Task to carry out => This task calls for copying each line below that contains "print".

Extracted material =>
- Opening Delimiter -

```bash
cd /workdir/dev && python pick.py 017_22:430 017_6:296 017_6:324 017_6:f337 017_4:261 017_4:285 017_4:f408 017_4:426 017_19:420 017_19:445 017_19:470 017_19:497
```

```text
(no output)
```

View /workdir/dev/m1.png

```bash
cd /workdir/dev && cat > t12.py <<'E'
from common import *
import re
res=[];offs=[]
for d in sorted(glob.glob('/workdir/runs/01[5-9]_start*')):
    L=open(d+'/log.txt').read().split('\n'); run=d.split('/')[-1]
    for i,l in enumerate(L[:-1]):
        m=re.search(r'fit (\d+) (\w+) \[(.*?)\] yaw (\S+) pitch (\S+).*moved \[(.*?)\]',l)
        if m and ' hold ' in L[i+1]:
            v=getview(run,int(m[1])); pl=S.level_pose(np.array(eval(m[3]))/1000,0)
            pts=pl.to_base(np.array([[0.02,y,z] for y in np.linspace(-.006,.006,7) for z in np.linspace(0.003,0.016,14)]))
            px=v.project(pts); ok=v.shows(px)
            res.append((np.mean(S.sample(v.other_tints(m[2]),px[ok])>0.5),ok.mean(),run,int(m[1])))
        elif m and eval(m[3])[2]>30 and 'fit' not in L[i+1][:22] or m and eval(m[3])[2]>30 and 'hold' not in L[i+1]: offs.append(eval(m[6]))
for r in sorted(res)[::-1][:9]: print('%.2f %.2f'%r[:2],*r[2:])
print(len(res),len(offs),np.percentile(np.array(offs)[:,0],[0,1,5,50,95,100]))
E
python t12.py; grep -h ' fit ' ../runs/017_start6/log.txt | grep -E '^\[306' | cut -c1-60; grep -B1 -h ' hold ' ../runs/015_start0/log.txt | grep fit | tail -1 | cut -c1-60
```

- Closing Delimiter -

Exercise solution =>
for r in sorted(res)[::-1][:9]: print('%.2f %.2f'%r[:2],*r[2:])
print(len(res),len(offs),np.percentile(np.array(offs)[:,0],[0,1,5,50,95,100]))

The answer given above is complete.